Option B: OpenAI-Compatible API
The server exposes an OpenAI-compatible API at http://localhost:30000/v1.
curl example (streaming):
curl http://localhost:30000/v1/chat/completions \
-H "Content-Type: application/json" \
-d '{
"model": "MiniMax-M2.1",
"messages": [{"role": "user", "content": "Hello!"}],
"stream": true
}'
Performance
Throughput (tokens/s)
The following benchmarks were measured with single concurrency (Prefill tps / Decode tps):
| GPU | CPU | PCIe | 2048 tokens | 8192 tokens | 32768 tokens |
|---|---|---|---|---|---|
| 1 x RTX 4090 (48 GB) | 2 x Intel Xeon Platinum 8488C | PCIe 4.0 | 129 / 21.8 | 669 / 20.9 | 1385 / 18.5 |
| 2 x RTX 4090 (48 GB) | 2 x Intel Xeon Platinum 8488C | PCIe 4.0 | 139 / 23.6 | 1013 / 23.3 | 2269 / 21.6 |
| 1 x RTX 5090 (32 GB) | 2 x AMD EPYC 9355 | PCIe 5.0 | 408 / 32.1 | 1196 / 31.4 | 2540 / 27.6 |
| 2 x RTX 5090 (32 GB) | 2 x AMD EPYC 9355 | PCIe 5.0 | 414 / 35.9 | 1847 / 35.5 | 4007 / 33.1 |
Comparison with llama.cpp
We benchmarked KT-Kernel + Sglang against llama.cpp to demonstrate the performance advantages of our CPU-GPU heterogeneous inference approach.
-
Weight formats: KT-Kernel uses native unquantized FP8 weights from MiniMax-M2, while llama.cpp only supports quantized weights, so we used Q8_0 quantization for the llama.cpp benchmarks.
-
Test environment: 2 x RTX 5090 (32 GB) with AMD EPYC 9355 CPUs, input tokens=32768, output tokens=512. We made our best effort to optimize llama.cpp performance, but we could not achieve optimal prefill and decode with a single command, so we used separate configurations for prefill and decode measurements.

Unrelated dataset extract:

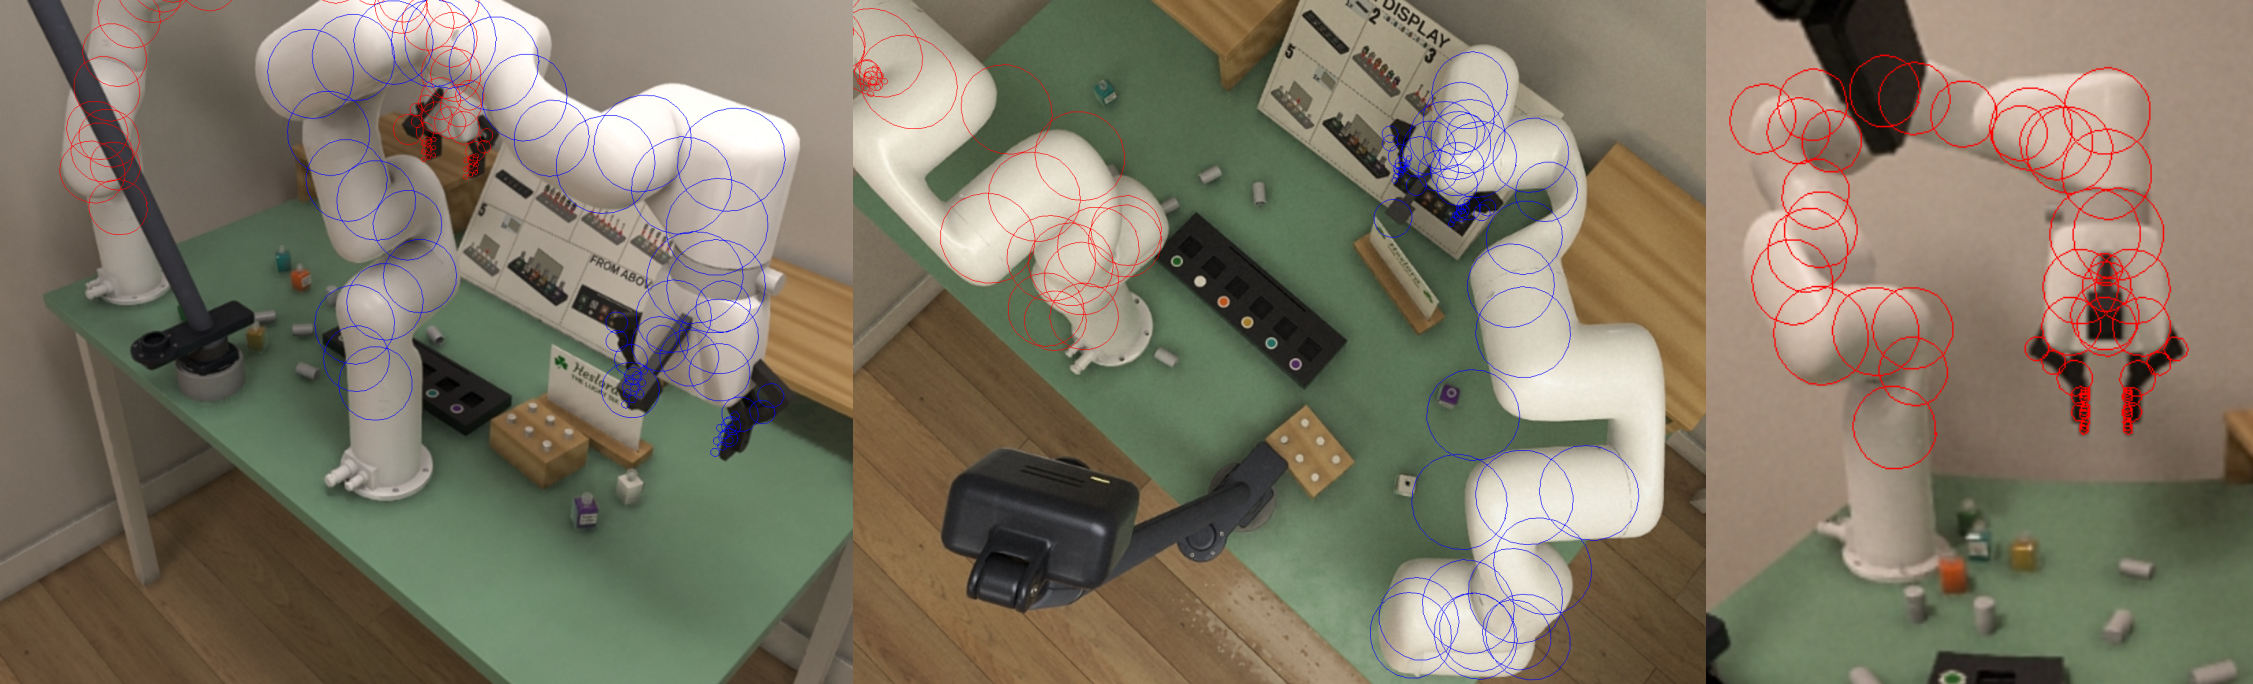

As shown in the chart, KT-Kernel achieves up to >4.5x prefill and 30% faster decode compared to llama.cpp on the same hardware.
Troubleshooting
OOM (Out of Memory) Issues
Layerwise prefill requires extra VRAM (~3.6GB + incremental cost with prefill length). If you encounter OOM, adjust these parameters when launching the server:
| Parameter | VRAM Impact |
|---|---|
--kt-num-gpu-experts |
Reduces expert weight VRAM usage |
--chunked-prefill-size |
Reduces prefill extra VRAM allocation |
--max-total-tokens |
Reduces KV cache VRAM usage |
Tip: Test with an input of length chunked-prefill-size to verify your configuration won't OOM during prefill.
Advanced Use Case: Running Claude Code with MiniMax-M2.1 Local Backend
kt run m2.1 --tool-call-parser minimax-m2 --reasoning-parser minimax-append-think
With the above command, you can use claude-code-router to connect MiniMax-M2.1 as a local backend for Claude Code.